Description
This tropical smoothie blends fresh pineapple and banana with creamy coconut milk and Greek yogurt for a refreshing, nutritious drink. Perfect for breakfast or a snack, it’s customizable and can be enjoyed immediately or stored for later.
Ingredients
Scale
- 1 cup fresh pineapple chunks (or canned pineapple in juice)
- 1 ripe banana
- 1 cup coconut milk (or almond milk for a lighter option)
- 1/2 cup Greek yogurt (for creaminess and protein)
- 1 tablespoon honey or maple syrup (optional, depending on sweetness preference)
- 1/2 teaspoon vanilla extract
- 1/2 cup ice cubes (optional, for a chilled smoothie)
- Fresh mint leaves for garnish (optional)
Instructions
- Gather Your Ingredients: Start by collecting all the ingredients listed above.
- Prepare the Pineapple: If using fresh pineapple, cut it into chunks, removing the core and skin. If using canned, drain the juice and measure out the chunks.
- Peel the Banana: Peel a ripe banana; the riper it is, the sweeter your smoothie will be.
- Measure the Coconut Milk: Pour 1 cup of coconut milk into a measuring cup. Substitute with almond milk if desired.
- Scoop the Greek Yogurt: Measure out 1/2 cup of Greek yogurt for creaminess and protein.
- Prepare Optional Ingredients: Measure out 1 tablespoon of honey or maple syrup if you prefer a sweeter smoothie, and get your vanilla extract ready.

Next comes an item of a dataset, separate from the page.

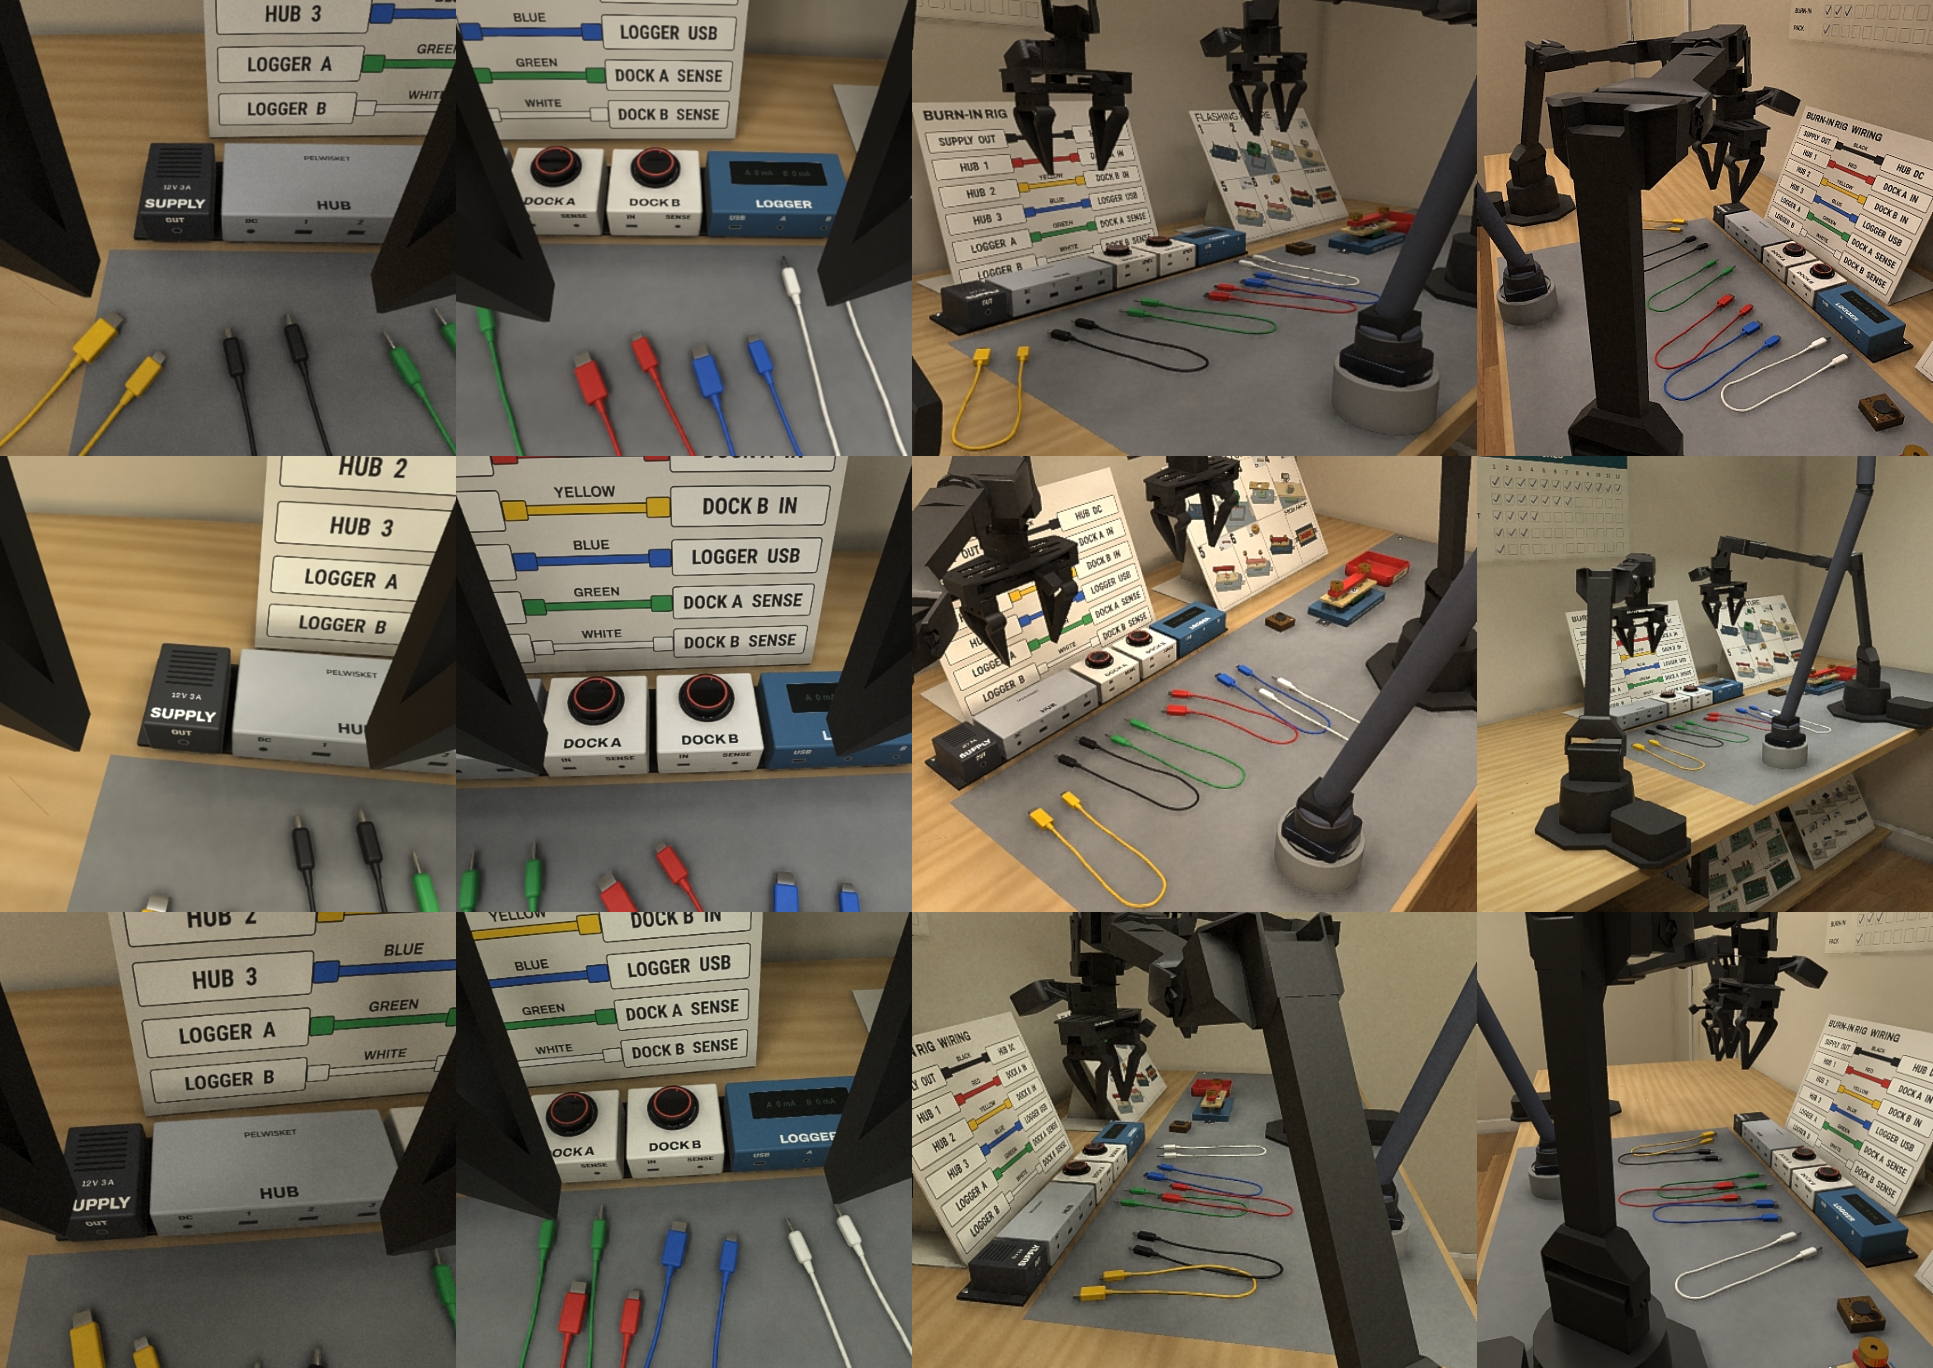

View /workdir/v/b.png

- Add Ingredients to Blender: In a blender, add the pineapple chunks, banana, coconut milk, Greek yogurt, honey or maple syrup (if using), and vanilla extract.
- Add Ice (Optional): For a chilled smoothie, add 1/2 cup of ice cubes.
- Blend Until Smooth: Secure the lid and blend on high speed for about 30-60 seconds until smooth and creamy. Add more coconut milk if too thick.
- Taste and Adjust: Taste the smoothie and add more honey or maple syrup if desired, blending again briefly.
- Prepare Your Glasses: Grab your favorite smoothie glasses or cups.
- Pour the Smoothie: Pour the smoothie into the prepared glasses, using a spatula to scrape out any remaining smoothie from the blender.
- Garnish (Optional): Add a sprig of fresh mint on top for garnish.
- Enjoy Immediately: Smoothies are best enjoyed fresh, so grab a straw or spoon and dig in!
Notes
- Customization: Feel free to add other fruits like berries or mango, or boost nutrition with chia seeds or flaxseeds.
- Vegan Option: Use plant-based yogurt and ensure your sweetener is vegan-friendly.
- Storage: Leftovers can be stored in an airtight container in the fridge for up to 24 hours; shake or stir before drinking.
- Meal Prep: Portion out ingredients in advance for quick blending in the morning.